P. G. : La Révolution était un âge d’or où tout semblait parfait. On dit qu’il y a de nombreux cadavres enterrés d’histoires à redécouvrir parce qu’elles n’ont pas pu être dites à l’époque. Le public cubain a beaucoup apprécié de se replonger dans l’époque du film et c’est pourquoi le film a reçu le Prix du Public au festival de cinéma de Miami et le second Prix du Public au festival de cinéma de La Havane. Les Cubains ont identifié avec beaucoup d’émotion chaque objet du décor associé aux années 1980 qu’ils avaient connues. Il en allait de même des habits que nous portions et qui étaient très limités, provenant alors uniquement de l’Union soviétique, de Bulgarie, de RDA. Ajoutons à cela quelques objets envoyés par la famille installée à Miami pour reconstituer toute une époque. Nous avons ainsi pu recréer matériellement celle-ci et le public s’y retrouve émotionnellement connecté.

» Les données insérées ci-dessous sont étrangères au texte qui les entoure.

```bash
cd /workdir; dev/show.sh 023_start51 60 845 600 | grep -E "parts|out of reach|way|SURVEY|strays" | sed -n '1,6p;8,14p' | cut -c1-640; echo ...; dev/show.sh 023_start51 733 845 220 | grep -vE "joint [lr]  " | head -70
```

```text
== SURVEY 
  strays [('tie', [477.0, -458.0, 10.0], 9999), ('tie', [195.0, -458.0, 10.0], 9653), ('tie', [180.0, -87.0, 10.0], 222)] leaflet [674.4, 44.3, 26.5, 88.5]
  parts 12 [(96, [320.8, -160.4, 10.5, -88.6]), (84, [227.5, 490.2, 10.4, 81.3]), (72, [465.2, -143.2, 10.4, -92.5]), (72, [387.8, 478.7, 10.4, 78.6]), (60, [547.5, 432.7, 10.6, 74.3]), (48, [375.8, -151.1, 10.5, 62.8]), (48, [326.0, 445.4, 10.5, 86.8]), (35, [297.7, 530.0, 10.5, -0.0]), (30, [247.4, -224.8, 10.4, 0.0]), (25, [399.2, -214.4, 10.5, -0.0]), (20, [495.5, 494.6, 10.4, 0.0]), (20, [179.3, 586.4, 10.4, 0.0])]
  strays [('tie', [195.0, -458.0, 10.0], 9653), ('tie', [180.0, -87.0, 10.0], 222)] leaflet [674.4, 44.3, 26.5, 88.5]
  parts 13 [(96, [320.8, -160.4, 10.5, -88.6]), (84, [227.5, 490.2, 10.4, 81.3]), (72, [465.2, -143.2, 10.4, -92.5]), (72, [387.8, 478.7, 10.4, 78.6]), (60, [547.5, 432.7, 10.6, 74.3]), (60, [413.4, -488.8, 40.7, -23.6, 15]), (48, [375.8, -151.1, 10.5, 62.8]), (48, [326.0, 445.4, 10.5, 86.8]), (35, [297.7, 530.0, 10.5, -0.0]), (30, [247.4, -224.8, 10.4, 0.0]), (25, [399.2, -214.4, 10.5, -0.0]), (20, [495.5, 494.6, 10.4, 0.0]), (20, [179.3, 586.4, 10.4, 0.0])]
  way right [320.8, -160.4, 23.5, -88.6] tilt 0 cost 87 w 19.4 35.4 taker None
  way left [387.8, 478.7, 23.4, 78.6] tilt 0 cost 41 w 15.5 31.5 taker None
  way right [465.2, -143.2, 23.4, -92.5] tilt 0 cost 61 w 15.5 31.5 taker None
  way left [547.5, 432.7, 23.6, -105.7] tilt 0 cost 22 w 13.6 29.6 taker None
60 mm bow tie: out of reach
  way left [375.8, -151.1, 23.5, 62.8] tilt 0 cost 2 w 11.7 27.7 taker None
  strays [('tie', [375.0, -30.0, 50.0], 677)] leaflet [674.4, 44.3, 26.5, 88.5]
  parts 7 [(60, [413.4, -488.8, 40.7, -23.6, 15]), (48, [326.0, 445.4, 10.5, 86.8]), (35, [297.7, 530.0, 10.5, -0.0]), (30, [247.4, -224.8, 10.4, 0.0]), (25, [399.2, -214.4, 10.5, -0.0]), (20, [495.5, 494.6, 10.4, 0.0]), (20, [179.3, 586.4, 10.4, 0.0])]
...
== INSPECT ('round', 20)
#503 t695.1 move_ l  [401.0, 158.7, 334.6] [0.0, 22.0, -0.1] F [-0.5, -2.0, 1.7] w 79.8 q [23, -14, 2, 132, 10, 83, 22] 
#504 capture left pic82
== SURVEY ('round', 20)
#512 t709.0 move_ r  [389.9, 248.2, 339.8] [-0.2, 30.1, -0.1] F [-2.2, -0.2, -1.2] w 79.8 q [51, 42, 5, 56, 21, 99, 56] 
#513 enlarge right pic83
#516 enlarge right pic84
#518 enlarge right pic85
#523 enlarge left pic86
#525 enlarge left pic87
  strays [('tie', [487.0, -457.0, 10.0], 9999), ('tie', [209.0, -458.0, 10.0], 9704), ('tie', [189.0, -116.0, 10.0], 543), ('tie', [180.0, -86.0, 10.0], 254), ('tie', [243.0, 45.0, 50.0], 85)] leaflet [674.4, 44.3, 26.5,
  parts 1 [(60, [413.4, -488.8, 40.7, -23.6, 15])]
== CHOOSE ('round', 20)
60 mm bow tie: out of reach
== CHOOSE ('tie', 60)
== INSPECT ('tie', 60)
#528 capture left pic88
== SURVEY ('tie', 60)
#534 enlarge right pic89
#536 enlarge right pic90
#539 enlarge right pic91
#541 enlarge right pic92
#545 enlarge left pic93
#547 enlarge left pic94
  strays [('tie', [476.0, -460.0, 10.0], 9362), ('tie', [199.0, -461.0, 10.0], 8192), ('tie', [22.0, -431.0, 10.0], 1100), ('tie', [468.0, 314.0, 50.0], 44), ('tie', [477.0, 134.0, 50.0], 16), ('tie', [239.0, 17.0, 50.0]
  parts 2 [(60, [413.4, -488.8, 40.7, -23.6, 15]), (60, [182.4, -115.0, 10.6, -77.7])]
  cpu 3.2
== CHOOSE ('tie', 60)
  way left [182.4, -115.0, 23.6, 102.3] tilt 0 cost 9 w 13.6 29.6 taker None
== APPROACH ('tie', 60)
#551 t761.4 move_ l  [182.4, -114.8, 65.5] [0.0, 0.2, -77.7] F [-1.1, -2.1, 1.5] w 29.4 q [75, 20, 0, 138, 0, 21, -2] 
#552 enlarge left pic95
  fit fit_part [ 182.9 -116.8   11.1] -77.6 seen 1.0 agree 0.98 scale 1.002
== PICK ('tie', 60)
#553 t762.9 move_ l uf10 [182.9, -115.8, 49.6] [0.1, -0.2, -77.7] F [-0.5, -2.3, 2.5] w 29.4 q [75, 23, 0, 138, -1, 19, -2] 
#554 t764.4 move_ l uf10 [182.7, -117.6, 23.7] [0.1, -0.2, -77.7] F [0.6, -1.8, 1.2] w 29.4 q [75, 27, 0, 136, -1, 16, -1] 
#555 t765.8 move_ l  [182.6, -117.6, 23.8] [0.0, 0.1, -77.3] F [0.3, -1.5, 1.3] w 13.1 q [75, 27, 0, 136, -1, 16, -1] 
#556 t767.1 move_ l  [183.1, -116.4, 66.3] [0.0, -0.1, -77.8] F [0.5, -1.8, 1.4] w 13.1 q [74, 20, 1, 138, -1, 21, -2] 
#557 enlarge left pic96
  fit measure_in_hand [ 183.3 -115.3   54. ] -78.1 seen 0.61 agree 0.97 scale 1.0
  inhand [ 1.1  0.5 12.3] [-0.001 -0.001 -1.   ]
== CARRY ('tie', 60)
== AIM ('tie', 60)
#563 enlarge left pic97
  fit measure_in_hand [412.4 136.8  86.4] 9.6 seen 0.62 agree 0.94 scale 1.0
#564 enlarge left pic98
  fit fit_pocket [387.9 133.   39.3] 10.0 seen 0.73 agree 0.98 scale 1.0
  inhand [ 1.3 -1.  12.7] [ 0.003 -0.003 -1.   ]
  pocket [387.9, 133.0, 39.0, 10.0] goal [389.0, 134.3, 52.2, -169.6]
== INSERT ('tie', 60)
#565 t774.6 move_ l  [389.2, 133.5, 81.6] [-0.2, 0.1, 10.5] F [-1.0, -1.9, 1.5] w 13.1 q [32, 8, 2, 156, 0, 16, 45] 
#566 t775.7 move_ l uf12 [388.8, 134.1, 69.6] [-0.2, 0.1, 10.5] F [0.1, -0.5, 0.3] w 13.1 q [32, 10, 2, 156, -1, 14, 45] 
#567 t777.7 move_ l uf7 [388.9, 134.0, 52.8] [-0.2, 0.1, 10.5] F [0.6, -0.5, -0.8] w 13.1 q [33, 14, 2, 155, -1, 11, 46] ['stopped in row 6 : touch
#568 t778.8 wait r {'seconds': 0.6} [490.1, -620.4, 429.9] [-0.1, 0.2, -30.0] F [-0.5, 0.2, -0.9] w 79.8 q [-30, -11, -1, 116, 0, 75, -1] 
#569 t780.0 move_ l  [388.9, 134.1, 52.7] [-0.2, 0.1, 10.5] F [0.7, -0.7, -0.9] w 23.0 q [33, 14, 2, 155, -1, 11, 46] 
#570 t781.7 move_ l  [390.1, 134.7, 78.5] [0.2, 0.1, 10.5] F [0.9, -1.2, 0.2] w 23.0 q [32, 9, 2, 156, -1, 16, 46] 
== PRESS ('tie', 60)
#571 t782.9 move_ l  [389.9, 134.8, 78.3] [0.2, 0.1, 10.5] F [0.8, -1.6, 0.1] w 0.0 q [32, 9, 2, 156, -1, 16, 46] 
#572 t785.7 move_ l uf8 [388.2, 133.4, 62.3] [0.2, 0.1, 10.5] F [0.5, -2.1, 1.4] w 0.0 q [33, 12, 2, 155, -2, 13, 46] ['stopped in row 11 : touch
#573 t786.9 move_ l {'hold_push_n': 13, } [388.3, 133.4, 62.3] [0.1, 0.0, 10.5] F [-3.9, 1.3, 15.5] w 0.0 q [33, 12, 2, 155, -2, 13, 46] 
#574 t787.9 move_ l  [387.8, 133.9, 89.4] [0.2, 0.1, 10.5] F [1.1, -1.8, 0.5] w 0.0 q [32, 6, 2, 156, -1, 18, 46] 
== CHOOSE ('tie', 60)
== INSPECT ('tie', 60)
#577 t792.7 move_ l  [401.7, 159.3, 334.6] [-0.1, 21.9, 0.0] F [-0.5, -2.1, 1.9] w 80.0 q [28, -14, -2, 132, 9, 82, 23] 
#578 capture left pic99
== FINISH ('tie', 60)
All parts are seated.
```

Grâce aux recherches historiques que j’ai réalisées sur le contexte politique, j’ai découvert beaucoup de choses que j’ignorais jusque-là. Pour cette raison le film fut pour moi une expérience révélatrice en même temps qu’il me mettait en lien avec des choses connues. Ainsi, ce fut une période sombre pour les sportifs qui se voyaient privés de tout horizon international en raison de l’isolement du pays. Les conflits de mes personnages sont en revanche universels : on peut parler à la fois de liberté, d’exclusion sociale… Ces thèmes universels sont placés dans le contexte particulier du Cuba des années 1980.
C. L. : Pouvez-vous parler de votre expérience dans la musique et la vidéo d’art ?
P. G. : Une partie de ma carrière est profondément liée à la musique. J’ai étudié les arts visuels et lorsque je me consacrais à la peinture, j’ai commencé à incorporer la vidéo dans une recherche expérimentale. Ensuite, j’ai commencé à étudier la dramaturgie cinématographique et à mélanger mes différentes sources artistiques qui me permettaient d’accéder à un autre niveau de réalité. J’ai réalisé plusieurs vidéos artistiques musicales à Cuba. Ensuite, la plupart de mes documentaires étaient musicaux. La musique m’a toujours accompagné : il y a en permanence de la musique dans mon intimité. Yotuel Romero, qui interprète le boxeur dans le film, est le leader d’un groupe de rap très populaire à Cuba : les Orishas. Il a été le producteur musical de grandes stars de la musique latino comme Ricky Martin et a eu sa propre carrière de chanteur en solo. J’ai toujours eu confiance dans la force de son jeu scénique. C’est l’un des acteurs les plus disciplinés, entraînés et le moins paranoïaque avec lequel j’ai travaillé dans ma vie. Le second acteur, Armando Miguel, est aussi empirique : il vient d’un groupe d’acteurs amateurs et détient une force intérieure d’expression tout à fait remarquable.
C. L. : Comment avez-vous travaillé avec Alejandro Brugués (réalisateur de Juan de los Muertos) qui a coécrit le scénario ?
P. G. : Alejandro Brugués est un très bon ami, même si nous avons des goûts cinématographiques différents : il aime des films que je déteste et vice et versa. Alejandro Brugués et Pierre Edelman ont en réalité travaillé sur la première étape du scénario. Durant les six ans d’écriture, le scénario a beaucoup changé mais a toujours conservé la même colonne vertébrale. Alejandro Brugués devait être le producteur du film mais il a été pris entre temps par son propre film, Juan de los Muertos. J’ai donc recherché de mon propre côté un autre producteur. À partir de là, le scénario a grandement évolué : j’ai eu l’opportunité de travailler avec Senel Paz, le scénariste de Fraise et chocolat [Tomás Gutiérrez Alea, Juan Carlos Tabío, 1993] et d’autres encore qui m’ont beaucoup aidé à solidifier la structure dramaturgique du film à travers surtout les personnages secondaires. En revanche, l’histoire du boxeur Horacio Romero est celle que nous avons inventée avec Alejandro [Brugués] un soir sur la plage en buvant quelques bières.